The Appellant’s property to which the disputed conditions relate is in an area which, in exercise of its (undisputed) power pursuant to Section 80 of the 2004 Act, the Council designated as a “selective licensing area”. Subject to certain exceptions inapplicable in this case, Section 80 of the 2004 Act prescribes that where a house is situated within a selective licensing area a licence authorising its occupation must first be applied for by the landlord and granted by the designating authority before it can be occupied.

The Respondent imposed the disputed conditions in respect of the Appellant’s property when the Appellant sought the requisite licence. The disputed conditions were common to all licences issued by the authority. Indeed, many other local authorities have also sought to impose similar types of licence condition in relation to licences granted under Part 3 of the 2004 Act.

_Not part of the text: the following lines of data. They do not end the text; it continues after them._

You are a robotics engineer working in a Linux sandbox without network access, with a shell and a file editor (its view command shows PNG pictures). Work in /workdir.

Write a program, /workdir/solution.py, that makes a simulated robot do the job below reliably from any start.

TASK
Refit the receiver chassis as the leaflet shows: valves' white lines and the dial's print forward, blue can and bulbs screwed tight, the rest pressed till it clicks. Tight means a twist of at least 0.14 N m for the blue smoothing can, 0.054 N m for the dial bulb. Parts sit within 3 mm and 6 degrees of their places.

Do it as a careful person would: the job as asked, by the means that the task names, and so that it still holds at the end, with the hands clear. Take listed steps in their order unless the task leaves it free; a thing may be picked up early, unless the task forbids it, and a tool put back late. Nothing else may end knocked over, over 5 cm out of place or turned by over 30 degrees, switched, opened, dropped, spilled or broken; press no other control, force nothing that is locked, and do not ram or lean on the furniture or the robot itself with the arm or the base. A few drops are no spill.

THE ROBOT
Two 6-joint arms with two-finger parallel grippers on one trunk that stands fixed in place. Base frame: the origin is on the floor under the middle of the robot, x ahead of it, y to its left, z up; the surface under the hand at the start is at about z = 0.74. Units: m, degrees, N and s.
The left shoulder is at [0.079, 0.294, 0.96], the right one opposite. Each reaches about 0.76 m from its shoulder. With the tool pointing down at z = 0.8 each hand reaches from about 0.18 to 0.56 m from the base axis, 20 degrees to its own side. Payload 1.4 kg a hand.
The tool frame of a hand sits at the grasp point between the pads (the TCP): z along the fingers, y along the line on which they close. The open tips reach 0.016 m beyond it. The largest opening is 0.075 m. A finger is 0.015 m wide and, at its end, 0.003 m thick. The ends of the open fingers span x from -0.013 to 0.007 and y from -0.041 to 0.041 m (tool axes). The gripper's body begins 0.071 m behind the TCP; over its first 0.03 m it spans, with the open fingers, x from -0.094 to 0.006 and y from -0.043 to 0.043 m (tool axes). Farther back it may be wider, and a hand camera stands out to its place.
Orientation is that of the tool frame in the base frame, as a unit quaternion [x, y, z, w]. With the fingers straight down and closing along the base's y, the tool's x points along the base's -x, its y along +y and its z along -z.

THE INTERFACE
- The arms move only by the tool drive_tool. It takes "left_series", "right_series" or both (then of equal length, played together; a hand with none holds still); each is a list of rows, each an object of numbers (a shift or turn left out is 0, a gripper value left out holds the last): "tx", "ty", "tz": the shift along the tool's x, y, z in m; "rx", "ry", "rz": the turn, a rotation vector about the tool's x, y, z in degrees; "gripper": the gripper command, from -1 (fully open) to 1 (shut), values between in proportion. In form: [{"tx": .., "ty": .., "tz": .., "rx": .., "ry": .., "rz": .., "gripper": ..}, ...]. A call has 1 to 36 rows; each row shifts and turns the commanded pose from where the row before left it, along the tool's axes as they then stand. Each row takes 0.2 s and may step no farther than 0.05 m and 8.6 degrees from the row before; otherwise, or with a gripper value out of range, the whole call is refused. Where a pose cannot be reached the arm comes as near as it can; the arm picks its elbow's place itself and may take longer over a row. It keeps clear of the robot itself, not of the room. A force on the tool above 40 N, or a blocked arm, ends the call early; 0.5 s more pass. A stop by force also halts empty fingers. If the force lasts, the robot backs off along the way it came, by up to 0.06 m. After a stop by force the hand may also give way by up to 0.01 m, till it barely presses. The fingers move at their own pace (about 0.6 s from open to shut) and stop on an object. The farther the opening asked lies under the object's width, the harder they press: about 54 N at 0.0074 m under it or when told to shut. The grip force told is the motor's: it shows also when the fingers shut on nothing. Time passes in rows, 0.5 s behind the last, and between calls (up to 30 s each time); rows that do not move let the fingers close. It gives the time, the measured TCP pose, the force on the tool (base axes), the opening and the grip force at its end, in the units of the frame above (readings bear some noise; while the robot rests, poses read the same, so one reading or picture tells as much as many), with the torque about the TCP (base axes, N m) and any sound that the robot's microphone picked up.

The two conditions the imposition of which was disputed were:

(1) Condition 6:-

“If gas is supplied to the property a suitable carbon monoxide detector must be provided, maintained in good working order and tenants made aware as to its operation.”

(2) Condition 8:-

“The licence holder must ensure, throughout the period of the licence that the premises are covered by a valid Electrical Installation Condition Report (“EICR”), where the report states the installation is unsatisfactory this must be remedied within 38 days and the licensing team notified upon completion of such works. If a report recommends a re-test during the term of the licence, an up to date report must be provided to the landlord licensing team within 7 days of the re-test date.”

The architecture of the 2004 Act is that Part 1 reformed the law in relation to the fitness for human habitation of residential accommodation. It introduced an entirely new fitness regime by reference to the ascertainment of the risks posed to occupiers from certain features of the property they occupied. The regime is called the “Housing Health and Safety Rating System” or “HHSRS”.   The kinds of dwelling to which the new system applies include single dwellings and houses in multiple occupation. It is noteworthy, however, that the methods of enforcement listed in Section 1(3) do not include the imposition of licensing conditions under Part 3, even though they do incorporate “existing” kinds of enforcement from other Acts.  For the purposes of Part 1, a “hazard” is a “risk of harm … associated with the occurrence of any of the matters or circumstances listed in Schedule 1” of the Housing Health and Safety Rating System (England) Regulations 2005, SI 2005/3208 (the “2005 Regulations”). The matters and circumstances listed in Schedule 1 to the Regulations include (i) carbon monoxide and fuel combustion products (paragraph 6); and (ii) electrical hazards (paragraph 23).  “Harm” is also a defined term; Schedule 2 to the 2005 Regulations prescribes four different classes of harm (from “extreme” to “moderate”) which must be reasonably foreseeable as a result of the hazard in question.

Local authorities are given duties and powers in respect of their responsibilities under Part 1 (and to some extent those arising under other Parts). Section 3 provides that a local housing authority must keep the housing conditions in their area under review with a view to identifying any action that may need to be taken by them under any of the provisions mentioned in subsection (2). Section 4 makes provision for inspections. Thus, an authority is obliged to keep housing conditions in its area under review, and may inspect in order to decide whether to take action under Part 1, whether or not as part of that review. By Section 5, if a category 1 hazard exists, there is a duty to take enforcement action (Section 5); if a category 2 hazard exists, there is a power to take such action (Section 7).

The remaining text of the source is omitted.